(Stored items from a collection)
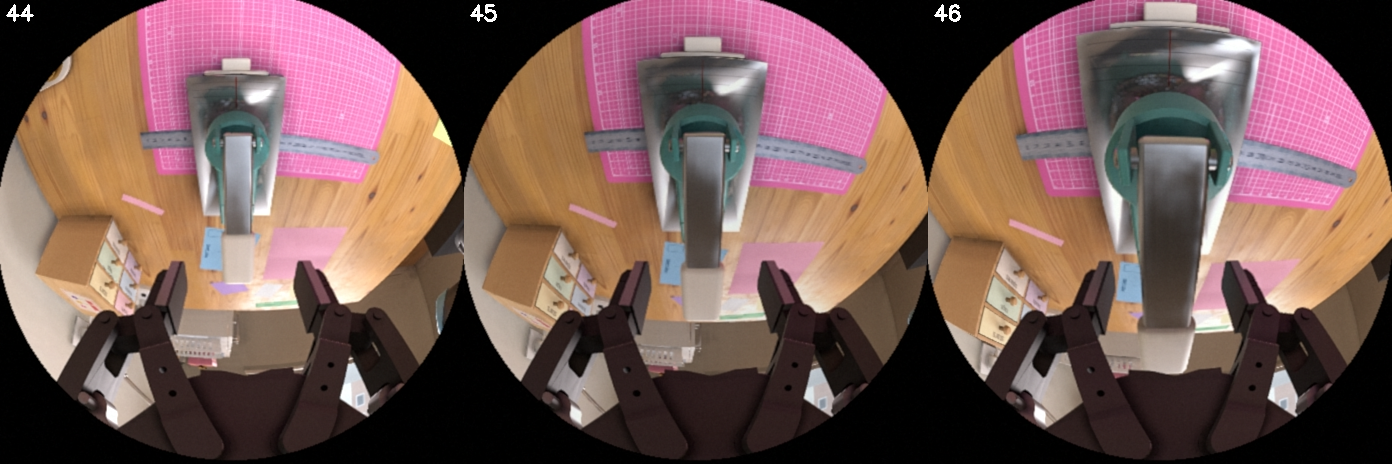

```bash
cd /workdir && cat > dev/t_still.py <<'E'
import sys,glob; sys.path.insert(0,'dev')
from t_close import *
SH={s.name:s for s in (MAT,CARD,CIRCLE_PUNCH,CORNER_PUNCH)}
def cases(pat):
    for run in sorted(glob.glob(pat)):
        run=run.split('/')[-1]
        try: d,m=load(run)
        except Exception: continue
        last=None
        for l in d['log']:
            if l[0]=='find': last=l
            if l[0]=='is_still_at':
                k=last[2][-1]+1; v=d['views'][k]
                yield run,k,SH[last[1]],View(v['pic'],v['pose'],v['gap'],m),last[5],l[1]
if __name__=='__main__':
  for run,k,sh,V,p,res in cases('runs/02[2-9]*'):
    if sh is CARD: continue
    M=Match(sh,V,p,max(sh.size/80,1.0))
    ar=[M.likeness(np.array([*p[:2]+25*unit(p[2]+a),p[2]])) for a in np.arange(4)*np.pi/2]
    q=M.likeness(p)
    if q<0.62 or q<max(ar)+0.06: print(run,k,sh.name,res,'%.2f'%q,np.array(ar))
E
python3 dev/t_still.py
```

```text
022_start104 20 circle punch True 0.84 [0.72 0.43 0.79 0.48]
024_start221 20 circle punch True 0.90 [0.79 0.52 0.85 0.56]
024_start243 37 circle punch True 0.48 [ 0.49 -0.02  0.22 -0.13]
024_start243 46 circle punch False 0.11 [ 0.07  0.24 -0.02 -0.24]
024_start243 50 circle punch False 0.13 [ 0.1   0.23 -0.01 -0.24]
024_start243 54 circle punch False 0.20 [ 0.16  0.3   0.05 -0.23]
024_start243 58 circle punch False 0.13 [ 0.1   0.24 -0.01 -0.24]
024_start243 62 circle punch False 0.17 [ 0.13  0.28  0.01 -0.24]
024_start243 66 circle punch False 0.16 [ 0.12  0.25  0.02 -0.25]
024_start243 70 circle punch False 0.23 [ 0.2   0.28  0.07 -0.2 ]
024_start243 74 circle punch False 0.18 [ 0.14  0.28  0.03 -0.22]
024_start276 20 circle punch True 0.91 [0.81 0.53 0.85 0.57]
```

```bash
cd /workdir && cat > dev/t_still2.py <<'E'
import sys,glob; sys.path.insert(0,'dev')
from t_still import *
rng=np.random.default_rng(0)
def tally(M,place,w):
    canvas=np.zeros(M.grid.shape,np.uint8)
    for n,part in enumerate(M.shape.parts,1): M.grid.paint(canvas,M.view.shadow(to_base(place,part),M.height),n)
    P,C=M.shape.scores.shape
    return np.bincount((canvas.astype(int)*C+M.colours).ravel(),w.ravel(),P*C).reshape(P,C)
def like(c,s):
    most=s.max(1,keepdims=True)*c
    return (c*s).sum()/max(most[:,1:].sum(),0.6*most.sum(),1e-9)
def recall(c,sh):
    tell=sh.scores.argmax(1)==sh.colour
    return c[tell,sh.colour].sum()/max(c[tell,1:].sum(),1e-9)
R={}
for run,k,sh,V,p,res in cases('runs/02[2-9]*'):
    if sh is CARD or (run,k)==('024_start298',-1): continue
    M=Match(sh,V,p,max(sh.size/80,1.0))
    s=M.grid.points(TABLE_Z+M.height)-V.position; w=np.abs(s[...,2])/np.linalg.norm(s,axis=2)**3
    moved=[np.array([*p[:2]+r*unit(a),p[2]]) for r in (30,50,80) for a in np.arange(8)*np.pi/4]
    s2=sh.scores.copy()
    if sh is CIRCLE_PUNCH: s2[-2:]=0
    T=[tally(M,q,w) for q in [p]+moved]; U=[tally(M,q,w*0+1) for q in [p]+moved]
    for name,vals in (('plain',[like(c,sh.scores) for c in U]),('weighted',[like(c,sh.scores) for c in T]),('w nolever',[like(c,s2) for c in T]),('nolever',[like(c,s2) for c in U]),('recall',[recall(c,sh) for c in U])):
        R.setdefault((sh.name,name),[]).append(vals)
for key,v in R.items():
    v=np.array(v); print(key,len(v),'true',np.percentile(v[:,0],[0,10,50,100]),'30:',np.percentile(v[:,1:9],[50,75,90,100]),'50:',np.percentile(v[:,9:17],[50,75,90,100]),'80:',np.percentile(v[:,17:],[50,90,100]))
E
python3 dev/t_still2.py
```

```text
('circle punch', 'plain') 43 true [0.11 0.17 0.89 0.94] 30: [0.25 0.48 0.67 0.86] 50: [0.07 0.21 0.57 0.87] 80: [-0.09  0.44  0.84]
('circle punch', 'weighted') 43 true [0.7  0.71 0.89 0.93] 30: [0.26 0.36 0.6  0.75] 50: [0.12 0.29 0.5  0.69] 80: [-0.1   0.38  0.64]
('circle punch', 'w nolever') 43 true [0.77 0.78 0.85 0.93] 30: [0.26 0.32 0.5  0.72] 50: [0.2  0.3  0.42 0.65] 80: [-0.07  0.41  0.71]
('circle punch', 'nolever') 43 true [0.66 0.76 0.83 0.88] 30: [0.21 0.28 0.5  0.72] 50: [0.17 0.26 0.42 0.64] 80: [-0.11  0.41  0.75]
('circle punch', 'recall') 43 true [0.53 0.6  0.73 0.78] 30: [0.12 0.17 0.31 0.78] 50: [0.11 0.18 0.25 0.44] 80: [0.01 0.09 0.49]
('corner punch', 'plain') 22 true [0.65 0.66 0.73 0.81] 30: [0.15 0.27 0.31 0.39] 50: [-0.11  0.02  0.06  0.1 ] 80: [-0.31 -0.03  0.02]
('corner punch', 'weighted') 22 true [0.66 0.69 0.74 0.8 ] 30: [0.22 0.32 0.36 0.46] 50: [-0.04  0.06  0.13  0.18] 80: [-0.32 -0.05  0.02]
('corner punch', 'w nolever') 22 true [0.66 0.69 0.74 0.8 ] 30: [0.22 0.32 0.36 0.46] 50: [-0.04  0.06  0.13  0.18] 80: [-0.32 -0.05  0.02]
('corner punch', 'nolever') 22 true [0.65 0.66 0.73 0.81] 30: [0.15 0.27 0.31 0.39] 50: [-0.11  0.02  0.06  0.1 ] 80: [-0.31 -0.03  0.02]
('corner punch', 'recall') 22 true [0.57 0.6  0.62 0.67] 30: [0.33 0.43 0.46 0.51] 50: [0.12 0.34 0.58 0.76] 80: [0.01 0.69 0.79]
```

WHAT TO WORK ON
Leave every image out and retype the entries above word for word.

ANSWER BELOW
```bash
cd /workdir && cat > dev/t_still.py <<'E'
import sys,glob; sys.path.insert(0,'dev')
from t_close import *
SH={s.name:s for s in (MAT,CARD,CIRCLE_PUNCH,CORNER_PUNCH)}
def cases(pat):
    for run in sorted(glob.glob(pat)):
        run=run.split('/')[-1]
        try: d,m=load(run)
        except Exception: continue
        last=None
        for l in d['log']:
            if l[0]=='find': last=l
            if l[0]=='is_still_at':
                k=last[2][-1]+1; v=d['views'][k]
                yield run,k,SH[last[1]],View(v['pic'],v['pose'],v['gap'],m),last[5],l[1]
if __name__=='__main__':
  for run,k,sh,V,p,res in cases('runs/02[2-9]*'):
    if sh is CARD: continue
    M=Match(sh,V,p,max(sh.size/80,1.0))
    ar=[M.likeness(np.array([*p[:2]+25*unit(p[2]+a),p[2]])) for a in np.arange(4)*np.pi/2]
    q=M.likeness(p)
    if q<0.62 or q<max(ar)+0.06: print(run,k,sh.name,res,'%.2f'%q,np.array(ar))
E
python3 dev/t_still.py
```

```text
022_start104 20 circle punch True 0.84 [0.72 0.43 0.79 0.48]
024_start221 20 circle punch True 0.90 [0.79 0.52 0.85 0.56]
024_start243 37 circle punch True 0.48 [ 0.49 -0.02  0.22 -0.13]
024_start243 46 circle punch False 0.11 [ 0.07  0.24 -0.02 -0.24]
024_start243 50 circle punch False 0.13 [ 0.1   0.23 -0.01 -0.24]
024_start243 54 circle punch False 0.20 [ 0.16  0.3   0.05 -0.23]
024_start243 58 circle punch False 0.13 [ 0.1   0.24 -0.01 -0.24]
024_start243 62 circle punch False 0.17 [ 0.13  0.28  0.01 -0.24]
024_start243 66 circle punch False 0.16 [ 0.12  0.25  0.02 -0.25]
024_start243 70 circle punch False 0.23 [ 0.2   0.28  0.07 -0.2 ]
024_start243 74 circle punch False 0.18 [ 0.14  0.28  0.03 -0.22]
024_start276 20 circle punch True 0.91 [0.81 0.53 0.85 0.57]
```

```bash
cd /workdir && cat > dev/t_still2.py <<'E'
import sys,glob; sys.path.insert(0,'dev')
from t_still import *
rng=np.random.default_rng(0)
def tally(M,place,w):
    canvas=np.zeros(M.grid.shape,np.uint8)
    for n,part in enumerate(M.shape.parts,1): M.grid.paint(canvas,M.view.shadow(to_base(place,part),M.height),n)
    P,C=M.shape.scores.shape
    return np.bincount((canvas.astype(int)*C+M.colours).ravel(),w.ravel(),P*C).reshape(P,C)
def like(c,s):
    most=s.max(1,keepdims=True)*c
    return (c*s).sum()/max(most[:,1:].sum(),0.6*most.sum(),1e-9)
def recall(c,sh):
    tell=sh.scores.argmax(1)==sh.colour
    return c[tell,sh.colour].sum()/max(c[tell,1:].sum(),1e-9)
R={}
for run,k,sh,V,p,res in cases('runs/02[2-9]*'):
    if sh is CARD or (run,k)==('024_start298',-1): continue
    M=Match(sh,V,p,max(sh.size/80,1.0))
    s=M.grid.points(TABLE_Z+M.height)-V.position; w=np.abs(s[...,2])/np.linalg.norm(s,axis=2)**3
    moved=[np.array([*p[:2]+r*unit(a),p[2]]) for r in (30,50,80) for a in np.arange(8)*np.pi/4]
    s2=sh.scores.copy()
    if sh is CIRCLE_PUNCH: s2[-2:]=0
    T=[tally(M,q,w) for q in [p]+moved]; U=[tally(M,q,w*0+1) for q in [p]+moved]
    for name,vals in (('plain',[like(c,sh.scores) for c in U]),('weighted',[like(c,sh.scores) for c in T]),('w nolever',[like(c,s2) for c in T]),('nolever',[like(c,s2) for c in U]),('recall',[recall(c,sh) for c in U])):
        R.setdefault((sh.name,name),[]).append(vals)
for key,v in R.items():
    v=np.array(v); print(key,len(v),'true',np.percentile(v[:,0],[0,10,50,100]),'30:',np.percentile(v[:,1:9],[50,75,90,100]),'50:',np.percentile(v[:,9:17],[50,75,90,100]),'80:',np.percentile(v[:,17:],[50,90,100]))
E
python3 dev/t_still2.py
```

```text
('circle punch', 'plain') 43 true [0.11 0.17 0.89 0.94] 30: [0.25 0.48 0.67 0.86] 50: [0.07 0.21 0.57 0.87] 80: [-0.09  0.44  0.84]
('circle punch', 'weighted') 43 true [0.7  0.71 0.89 0.93] 30: [0.26 0.36 0.6  0.75] 50: [0.12 0.29 0.5  0.69] 80: [-0.1   0.38  0.64]
('circle punch', 'w nolever') 43 true [0.77 0.78 0.85 0.93] 30: [0.26 0.32 0.5  0.72] 50: [0.2  0.3  0.42 0.65] 80: [-0.07  0.41  0.71]
('circle punch', 'nolever') 43 true [0.66 0.76 0.83 0.88] 30: [0.21 0.28 0.5  0.72] 50: [0.17 0.26 0.42 0.64] 80: [-0.11  0.41  0.75]
('circle punch', 'recall') 43 true [0.53 0.6  0.73 0.78] 30: [0.12 0.17 0.31 0.78] 50: [0.11 0.18 0.25 0.44] 80: [0.01 0.09 0.49]
('corner punch', 'plain') 22 true [0.65 0.66 0.73 0.81] 30: [0.15 0.27 0.31 0.39] 50: [-0.11  0.02  0.06  0.1 ] 80: [-0.31 -0.03  0.02]
('corner punch', 'weighted') 22 true [0.66 0.69 0.74 0.8 ] 30: [0.22 0.32 0.36 0.46] 50: [-0.04  0.06  0.13  0.18] 80: [-0.32 -0.05  0.02]
('corner punch', 'w nolever') 22 true [0.66 0.69 0.74 0.8 ] 30: [0.22 0.32 0.36 0.46] 50: [-0.04  0.06  0.13  0.18] 80: [-0.32 -0.05  0.02]
('corner punch', 'nolever') 22 true [0.65 0.66 0.73 0.81] 30: [0.15 0.27 0.31 0.39] 50: [-0.11  0.02  0.06  0.1 ] 80: [-0.31 -0.03  0.02]
('corner punch', 'recall') 22 true [0.57 0.6  0.62 0.67] 30: [0.33 0.43 0.46 0.51] 50: [0.12 0.34 0.58 0.76] 80: [0.01 0.69 0.79]
```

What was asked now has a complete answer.